Colonial Dis-Ease: US Navy Health Policies and the Chamorros of Guam, 1898-1941 (Pacific Islands Monograph)

Current price: $28.00
Publication Date: June 30th, 2023
Publisher:
University of Hawaii Press
ISBN:
9780824894160
Pages:
264

Description

A variety of cross-cultural collisions and collusions--sometimes amusing, sometimes tragic, but always complex--resulted from the US Navy's introduction of Western health and sanitation practices to Guam's native population. In Colonial Dis-Ease, Anne Perez Hattori examines early twentieth-century US military colonialism through the lens of Western medicine and its cultural impact on the Chamorro people. In four case studies, Hattori considers the histories of Chamorro leprosy patients exiled to Culion Leper Colony in the Philippines, hookworm programs for children, the regulation of native midwives and nurses, and the creation and operation of the Susana Hospital for women and children.

Changes to Guam's traditional systems of health and hygiene placed demands not only on Chamorro bodies, but also on their cultural values, social relationships, political controls, and economic expectations.

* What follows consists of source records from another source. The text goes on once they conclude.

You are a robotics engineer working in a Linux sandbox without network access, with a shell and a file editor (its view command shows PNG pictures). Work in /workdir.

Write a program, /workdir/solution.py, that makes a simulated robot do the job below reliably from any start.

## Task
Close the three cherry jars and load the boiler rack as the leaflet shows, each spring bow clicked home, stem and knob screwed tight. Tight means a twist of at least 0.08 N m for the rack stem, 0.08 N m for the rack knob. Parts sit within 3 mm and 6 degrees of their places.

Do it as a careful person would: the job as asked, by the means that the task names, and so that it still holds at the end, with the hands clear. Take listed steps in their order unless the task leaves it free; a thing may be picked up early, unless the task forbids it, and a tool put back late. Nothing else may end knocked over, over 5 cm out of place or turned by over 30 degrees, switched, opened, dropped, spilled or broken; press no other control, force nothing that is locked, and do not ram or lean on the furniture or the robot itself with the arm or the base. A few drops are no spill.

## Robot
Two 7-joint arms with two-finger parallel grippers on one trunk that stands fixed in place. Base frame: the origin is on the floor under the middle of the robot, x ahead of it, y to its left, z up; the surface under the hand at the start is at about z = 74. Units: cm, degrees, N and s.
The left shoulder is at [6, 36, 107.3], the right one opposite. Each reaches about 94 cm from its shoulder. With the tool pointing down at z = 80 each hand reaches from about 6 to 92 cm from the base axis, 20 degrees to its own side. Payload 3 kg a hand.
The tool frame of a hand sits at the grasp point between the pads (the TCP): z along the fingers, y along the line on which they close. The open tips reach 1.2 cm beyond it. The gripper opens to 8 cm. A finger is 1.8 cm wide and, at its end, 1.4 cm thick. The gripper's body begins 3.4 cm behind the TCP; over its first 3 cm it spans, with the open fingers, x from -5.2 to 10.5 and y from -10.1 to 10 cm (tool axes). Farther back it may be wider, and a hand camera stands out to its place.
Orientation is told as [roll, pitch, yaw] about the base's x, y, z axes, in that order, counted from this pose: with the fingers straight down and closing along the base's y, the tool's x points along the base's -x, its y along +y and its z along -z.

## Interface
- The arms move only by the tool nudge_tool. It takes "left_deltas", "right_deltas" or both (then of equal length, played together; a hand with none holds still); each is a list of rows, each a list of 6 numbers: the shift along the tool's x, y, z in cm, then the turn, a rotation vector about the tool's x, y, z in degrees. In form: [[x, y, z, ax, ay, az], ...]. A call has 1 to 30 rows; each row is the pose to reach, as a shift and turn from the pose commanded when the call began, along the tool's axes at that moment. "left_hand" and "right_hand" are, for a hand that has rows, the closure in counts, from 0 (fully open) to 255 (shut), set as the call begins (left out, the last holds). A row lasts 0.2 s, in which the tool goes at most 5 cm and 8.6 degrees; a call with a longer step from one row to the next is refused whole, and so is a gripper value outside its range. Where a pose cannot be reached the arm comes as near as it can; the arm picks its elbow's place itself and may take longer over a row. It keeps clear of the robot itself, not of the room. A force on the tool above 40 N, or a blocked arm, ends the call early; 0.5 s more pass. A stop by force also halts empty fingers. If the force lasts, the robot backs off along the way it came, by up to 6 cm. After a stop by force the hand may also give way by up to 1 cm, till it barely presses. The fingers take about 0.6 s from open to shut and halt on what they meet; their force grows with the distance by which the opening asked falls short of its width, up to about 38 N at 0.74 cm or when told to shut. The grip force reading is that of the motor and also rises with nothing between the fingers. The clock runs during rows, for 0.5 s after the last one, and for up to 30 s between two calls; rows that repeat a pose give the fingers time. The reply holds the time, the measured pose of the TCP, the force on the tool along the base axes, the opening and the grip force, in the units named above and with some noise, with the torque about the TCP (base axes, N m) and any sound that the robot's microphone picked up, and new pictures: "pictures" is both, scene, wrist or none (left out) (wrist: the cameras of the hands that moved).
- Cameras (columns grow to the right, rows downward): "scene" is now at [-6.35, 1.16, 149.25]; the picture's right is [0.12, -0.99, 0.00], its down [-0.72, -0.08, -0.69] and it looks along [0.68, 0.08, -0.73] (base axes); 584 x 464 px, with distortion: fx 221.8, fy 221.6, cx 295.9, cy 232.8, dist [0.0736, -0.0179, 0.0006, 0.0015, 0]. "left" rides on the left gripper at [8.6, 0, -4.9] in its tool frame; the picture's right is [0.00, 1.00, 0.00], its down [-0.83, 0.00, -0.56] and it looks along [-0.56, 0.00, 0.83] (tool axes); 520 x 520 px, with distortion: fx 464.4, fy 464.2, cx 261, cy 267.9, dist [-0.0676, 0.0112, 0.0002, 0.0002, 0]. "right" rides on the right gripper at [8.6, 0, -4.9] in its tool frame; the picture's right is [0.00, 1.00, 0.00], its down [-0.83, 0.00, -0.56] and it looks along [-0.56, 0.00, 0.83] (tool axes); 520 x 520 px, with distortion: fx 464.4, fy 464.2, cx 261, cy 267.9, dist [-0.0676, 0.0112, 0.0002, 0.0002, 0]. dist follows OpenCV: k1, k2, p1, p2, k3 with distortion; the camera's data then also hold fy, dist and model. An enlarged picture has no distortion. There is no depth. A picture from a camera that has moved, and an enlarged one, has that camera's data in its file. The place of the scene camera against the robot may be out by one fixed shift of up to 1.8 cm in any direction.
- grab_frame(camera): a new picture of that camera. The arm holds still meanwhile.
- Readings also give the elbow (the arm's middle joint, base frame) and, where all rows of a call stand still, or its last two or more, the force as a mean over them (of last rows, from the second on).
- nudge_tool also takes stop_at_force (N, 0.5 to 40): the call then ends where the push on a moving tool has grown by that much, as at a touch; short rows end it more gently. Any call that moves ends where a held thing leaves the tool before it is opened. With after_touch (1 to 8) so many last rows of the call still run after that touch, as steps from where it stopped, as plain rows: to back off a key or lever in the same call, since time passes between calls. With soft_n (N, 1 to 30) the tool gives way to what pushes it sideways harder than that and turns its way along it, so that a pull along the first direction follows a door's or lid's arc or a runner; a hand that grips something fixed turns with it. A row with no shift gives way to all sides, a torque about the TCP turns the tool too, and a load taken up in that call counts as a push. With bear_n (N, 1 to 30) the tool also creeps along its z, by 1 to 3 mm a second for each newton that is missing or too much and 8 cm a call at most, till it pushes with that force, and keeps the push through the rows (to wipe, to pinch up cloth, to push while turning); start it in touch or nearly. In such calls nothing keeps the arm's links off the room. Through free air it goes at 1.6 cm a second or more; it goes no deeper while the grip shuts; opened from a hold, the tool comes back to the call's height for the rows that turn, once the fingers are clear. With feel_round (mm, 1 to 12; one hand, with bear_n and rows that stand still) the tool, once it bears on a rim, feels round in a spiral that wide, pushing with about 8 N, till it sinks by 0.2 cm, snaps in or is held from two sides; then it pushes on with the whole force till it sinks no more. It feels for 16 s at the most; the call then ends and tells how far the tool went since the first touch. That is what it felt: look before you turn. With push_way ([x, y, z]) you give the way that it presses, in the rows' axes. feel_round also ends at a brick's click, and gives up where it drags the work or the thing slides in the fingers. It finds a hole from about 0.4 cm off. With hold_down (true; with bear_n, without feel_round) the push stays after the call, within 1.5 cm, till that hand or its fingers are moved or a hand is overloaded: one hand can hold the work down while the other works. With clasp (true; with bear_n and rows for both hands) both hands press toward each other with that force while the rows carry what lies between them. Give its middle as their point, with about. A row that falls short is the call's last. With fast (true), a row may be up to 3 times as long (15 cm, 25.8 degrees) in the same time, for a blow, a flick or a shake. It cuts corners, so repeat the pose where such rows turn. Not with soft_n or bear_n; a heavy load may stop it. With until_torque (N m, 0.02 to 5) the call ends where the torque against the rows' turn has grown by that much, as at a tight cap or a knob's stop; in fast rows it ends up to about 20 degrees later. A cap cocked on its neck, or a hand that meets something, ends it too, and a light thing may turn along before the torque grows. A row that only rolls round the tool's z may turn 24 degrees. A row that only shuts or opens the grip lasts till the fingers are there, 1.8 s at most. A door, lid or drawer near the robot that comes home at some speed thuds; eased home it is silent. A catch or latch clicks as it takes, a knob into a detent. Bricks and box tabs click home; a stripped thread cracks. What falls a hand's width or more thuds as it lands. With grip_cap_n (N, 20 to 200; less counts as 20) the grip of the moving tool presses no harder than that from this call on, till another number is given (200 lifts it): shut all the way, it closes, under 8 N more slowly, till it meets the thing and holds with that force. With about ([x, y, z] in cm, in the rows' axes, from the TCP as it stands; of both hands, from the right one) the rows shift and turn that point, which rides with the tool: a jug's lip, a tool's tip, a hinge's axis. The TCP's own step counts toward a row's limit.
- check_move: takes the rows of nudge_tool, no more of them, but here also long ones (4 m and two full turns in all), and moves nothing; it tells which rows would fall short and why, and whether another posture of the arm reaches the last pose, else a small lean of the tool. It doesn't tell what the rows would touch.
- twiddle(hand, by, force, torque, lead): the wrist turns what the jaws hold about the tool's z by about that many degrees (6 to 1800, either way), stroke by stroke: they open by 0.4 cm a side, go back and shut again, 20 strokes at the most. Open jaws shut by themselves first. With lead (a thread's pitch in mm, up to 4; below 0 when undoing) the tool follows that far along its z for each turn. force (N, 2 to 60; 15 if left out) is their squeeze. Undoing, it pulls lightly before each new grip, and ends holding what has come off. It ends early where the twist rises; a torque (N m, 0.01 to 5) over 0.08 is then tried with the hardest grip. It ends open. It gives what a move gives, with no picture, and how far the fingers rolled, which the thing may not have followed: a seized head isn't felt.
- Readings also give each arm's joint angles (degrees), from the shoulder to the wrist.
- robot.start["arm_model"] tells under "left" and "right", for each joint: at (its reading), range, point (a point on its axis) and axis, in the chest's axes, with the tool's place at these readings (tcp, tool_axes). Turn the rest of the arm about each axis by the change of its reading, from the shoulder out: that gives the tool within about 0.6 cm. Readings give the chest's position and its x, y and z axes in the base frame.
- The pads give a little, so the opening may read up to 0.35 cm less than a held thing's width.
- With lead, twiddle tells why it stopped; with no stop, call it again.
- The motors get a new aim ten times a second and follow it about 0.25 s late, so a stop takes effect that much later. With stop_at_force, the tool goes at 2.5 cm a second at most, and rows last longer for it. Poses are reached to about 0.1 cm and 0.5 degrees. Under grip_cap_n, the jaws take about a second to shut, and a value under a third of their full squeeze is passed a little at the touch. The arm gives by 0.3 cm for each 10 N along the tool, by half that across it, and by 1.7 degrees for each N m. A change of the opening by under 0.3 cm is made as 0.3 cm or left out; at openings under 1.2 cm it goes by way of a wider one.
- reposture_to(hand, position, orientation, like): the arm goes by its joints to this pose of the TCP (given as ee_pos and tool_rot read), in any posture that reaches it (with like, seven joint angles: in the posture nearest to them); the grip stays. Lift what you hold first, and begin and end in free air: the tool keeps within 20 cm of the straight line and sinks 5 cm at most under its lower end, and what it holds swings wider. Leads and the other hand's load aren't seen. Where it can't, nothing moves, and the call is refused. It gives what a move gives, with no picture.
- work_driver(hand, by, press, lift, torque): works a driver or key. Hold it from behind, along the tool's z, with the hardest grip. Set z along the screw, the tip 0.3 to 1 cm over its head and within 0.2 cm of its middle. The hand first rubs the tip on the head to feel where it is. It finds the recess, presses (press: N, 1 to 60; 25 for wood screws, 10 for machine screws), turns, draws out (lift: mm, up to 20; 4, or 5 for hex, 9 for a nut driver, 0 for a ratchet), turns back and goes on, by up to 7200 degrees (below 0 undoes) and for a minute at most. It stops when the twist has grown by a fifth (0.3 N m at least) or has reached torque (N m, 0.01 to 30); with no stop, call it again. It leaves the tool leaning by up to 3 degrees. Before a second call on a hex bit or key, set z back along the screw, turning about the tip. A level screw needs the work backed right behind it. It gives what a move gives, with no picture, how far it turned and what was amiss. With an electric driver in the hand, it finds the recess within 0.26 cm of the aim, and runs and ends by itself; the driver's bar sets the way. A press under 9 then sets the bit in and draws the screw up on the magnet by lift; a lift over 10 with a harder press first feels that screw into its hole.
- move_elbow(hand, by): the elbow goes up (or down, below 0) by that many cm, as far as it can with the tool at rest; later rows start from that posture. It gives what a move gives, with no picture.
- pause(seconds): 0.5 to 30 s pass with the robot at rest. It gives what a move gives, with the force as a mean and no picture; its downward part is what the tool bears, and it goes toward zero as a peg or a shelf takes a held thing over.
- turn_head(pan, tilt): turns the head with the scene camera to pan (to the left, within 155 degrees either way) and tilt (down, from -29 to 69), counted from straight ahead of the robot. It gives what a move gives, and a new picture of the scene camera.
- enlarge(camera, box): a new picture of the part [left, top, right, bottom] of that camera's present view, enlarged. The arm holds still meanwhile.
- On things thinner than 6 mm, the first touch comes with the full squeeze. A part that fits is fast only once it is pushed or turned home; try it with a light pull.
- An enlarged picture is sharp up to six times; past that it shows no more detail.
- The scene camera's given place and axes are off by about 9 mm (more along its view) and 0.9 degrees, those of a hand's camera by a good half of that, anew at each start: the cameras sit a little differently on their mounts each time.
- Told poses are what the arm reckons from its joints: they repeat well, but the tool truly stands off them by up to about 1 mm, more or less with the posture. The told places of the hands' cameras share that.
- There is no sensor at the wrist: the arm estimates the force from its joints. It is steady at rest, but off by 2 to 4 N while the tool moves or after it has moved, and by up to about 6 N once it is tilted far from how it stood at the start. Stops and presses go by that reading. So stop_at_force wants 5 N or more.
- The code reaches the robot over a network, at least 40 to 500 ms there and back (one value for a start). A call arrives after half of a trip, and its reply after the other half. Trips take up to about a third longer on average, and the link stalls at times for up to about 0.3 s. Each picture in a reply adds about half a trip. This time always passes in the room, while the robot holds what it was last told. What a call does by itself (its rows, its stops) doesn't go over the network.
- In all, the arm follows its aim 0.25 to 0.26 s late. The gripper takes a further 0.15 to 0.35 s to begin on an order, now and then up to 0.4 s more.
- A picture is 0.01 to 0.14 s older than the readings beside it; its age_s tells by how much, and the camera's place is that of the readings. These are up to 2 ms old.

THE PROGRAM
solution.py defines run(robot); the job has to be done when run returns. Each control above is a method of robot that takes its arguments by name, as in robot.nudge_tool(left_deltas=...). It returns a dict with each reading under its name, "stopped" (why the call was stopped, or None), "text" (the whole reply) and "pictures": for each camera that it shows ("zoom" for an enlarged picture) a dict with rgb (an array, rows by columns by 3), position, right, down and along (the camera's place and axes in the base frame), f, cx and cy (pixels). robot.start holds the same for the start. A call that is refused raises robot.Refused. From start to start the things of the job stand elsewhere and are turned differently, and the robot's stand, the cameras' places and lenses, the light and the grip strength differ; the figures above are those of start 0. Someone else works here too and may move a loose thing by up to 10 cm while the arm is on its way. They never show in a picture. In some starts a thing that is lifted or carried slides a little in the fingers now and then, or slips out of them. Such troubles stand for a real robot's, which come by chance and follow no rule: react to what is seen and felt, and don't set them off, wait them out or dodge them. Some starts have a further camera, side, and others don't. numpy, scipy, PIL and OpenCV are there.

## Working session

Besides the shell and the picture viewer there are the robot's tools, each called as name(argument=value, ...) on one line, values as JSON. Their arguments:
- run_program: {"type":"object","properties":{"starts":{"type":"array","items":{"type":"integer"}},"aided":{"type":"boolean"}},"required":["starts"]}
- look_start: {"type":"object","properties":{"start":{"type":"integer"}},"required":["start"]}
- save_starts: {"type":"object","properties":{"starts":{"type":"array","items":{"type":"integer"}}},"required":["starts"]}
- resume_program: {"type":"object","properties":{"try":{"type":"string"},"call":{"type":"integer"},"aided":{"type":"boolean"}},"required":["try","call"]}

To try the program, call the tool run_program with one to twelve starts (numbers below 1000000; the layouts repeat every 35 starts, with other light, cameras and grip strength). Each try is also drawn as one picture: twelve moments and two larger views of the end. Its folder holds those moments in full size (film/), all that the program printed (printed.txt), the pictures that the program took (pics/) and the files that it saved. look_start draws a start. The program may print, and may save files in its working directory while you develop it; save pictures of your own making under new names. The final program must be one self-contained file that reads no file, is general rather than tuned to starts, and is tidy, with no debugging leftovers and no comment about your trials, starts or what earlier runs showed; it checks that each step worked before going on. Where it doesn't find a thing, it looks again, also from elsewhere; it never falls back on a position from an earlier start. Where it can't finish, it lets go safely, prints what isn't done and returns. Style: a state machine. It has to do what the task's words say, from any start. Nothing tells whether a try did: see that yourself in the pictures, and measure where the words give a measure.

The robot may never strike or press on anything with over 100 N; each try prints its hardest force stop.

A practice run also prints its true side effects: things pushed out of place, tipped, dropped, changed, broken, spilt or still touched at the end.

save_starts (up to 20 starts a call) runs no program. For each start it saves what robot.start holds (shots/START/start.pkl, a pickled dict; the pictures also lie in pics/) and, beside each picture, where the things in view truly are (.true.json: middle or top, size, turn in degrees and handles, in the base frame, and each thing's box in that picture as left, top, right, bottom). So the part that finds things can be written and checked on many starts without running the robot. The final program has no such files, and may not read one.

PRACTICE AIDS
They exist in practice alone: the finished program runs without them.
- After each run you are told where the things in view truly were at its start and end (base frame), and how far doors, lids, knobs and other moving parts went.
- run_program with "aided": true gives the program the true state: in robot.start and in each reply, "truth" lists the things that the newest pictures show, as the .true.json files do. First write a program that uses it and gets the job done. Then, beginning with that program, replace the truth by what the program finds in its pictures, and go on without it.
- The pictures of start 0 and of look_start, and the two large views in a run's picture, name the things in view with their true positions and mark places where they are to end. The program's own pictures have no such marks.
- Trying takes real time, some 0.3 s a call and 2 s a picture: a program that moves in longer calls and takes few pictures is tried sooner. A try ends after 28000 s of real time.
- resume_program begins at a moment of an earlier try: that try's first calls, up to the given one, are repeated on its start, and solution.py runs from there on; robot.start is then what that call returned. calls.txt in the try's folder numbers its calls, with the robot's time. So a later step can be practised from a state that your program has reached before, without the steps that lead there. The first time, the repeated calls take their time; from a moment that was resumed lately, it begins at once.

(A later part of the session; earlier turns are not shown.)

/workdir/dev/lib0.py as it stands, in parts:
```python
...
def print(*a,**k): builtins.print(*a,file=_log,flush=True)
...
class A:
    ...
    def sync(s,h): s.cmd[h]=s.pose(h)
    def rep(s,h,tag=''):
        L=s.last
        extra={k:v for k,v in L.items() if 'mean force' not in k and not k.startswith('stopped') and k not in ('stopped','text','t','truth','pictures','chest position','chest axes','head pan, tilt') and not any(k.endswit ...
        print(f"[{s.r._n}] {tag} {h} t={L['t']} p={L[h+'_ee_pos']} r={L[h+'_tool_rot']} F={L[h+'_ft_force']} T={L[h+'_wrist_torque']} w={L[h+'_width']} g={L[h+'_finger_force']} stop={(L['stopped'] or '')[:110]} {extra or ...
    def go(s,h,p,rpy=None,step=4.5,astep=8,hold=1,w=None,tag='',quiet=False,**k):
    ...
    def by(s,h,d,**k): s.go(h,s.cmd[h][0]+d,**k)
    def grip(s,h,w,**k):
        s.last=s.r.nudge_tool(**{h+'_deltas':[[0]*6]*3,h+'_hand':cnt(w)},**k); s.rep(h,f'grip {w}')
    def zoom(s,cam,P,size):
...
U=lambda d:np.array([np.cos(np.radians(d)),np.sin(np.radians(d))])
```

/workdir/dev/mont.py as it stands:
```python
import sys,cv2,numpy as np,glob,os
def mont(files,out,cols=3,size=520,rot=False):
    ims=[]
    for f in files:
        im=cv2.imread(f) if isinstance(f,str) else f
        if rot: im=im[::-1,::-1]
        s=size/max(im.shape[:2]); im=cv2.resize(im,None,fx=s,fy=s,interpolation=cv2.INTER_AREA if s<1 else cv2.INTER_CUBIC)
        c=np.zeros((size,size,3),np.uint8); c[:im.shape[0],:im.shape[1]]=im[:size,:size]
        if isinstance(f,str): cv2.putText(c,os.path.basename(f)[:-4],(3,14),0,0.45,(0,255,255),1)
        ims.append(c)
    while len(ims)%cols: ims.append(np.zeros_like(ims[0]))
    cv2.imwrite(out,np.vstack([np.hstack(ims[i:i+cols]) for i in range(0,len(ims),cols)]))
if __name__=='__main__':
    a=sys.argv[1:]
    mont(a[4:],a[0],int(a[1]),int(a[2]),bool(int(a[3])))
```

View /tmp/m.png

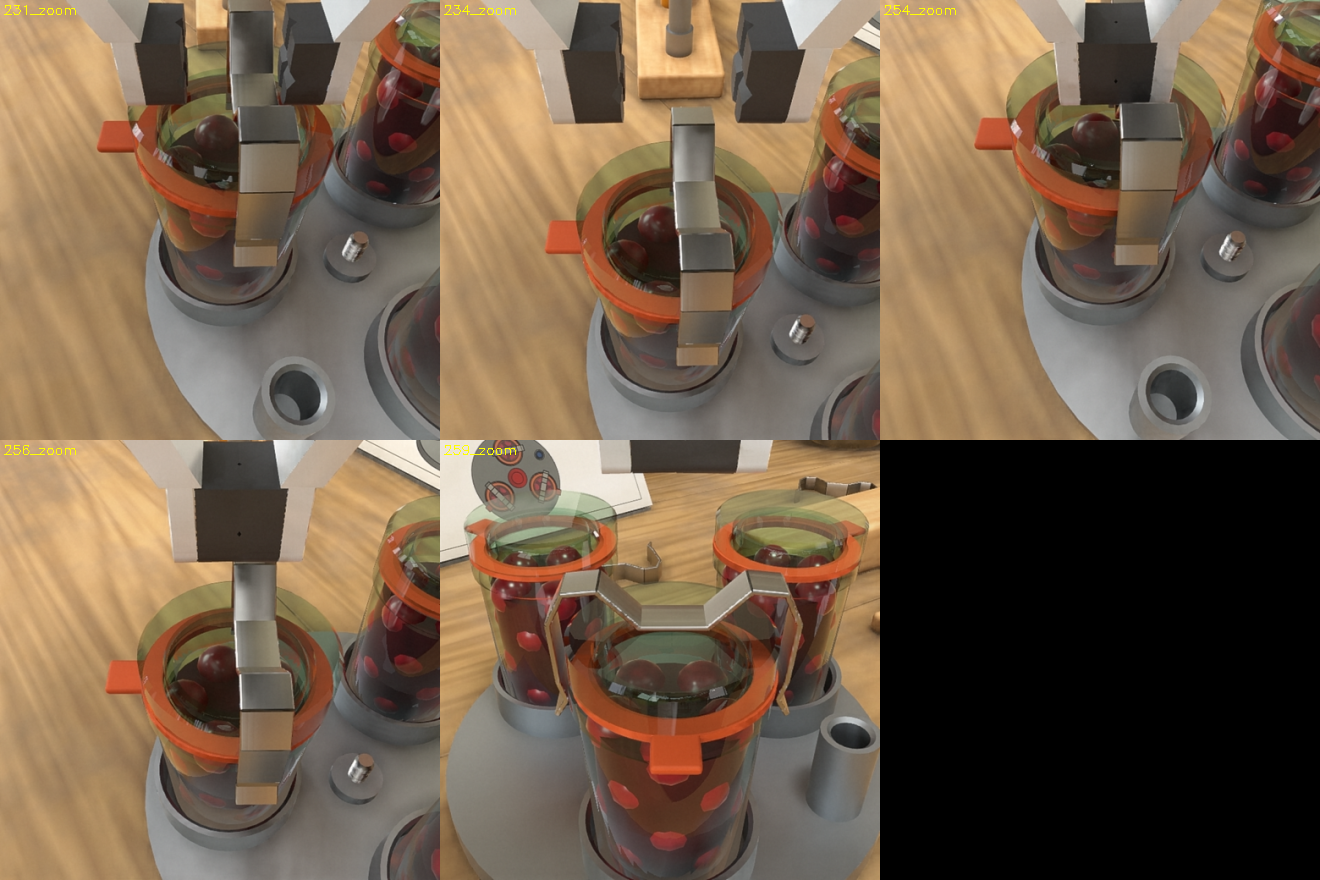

Hattori effectively demonstrates that the new health projects signified more than a benevolent interest in hygiene and the philanthropic sharing of medical knowledge. Rather the navy's health care regime in Guam was an important vehicle through which US colonial power and moral authority over Chamorros was introduced and entrenched. Medical experts, navy doctors, and health care workers asserted their scientific knowledge as well as their administrative might and in the process became active participants in the colonization of Guam.

About the Author

Anne Perez Hattori is a native Chamorro, born and raised in Guam. She is professor of history, Micronesian studies, and CHamoru studies at the University of Guam.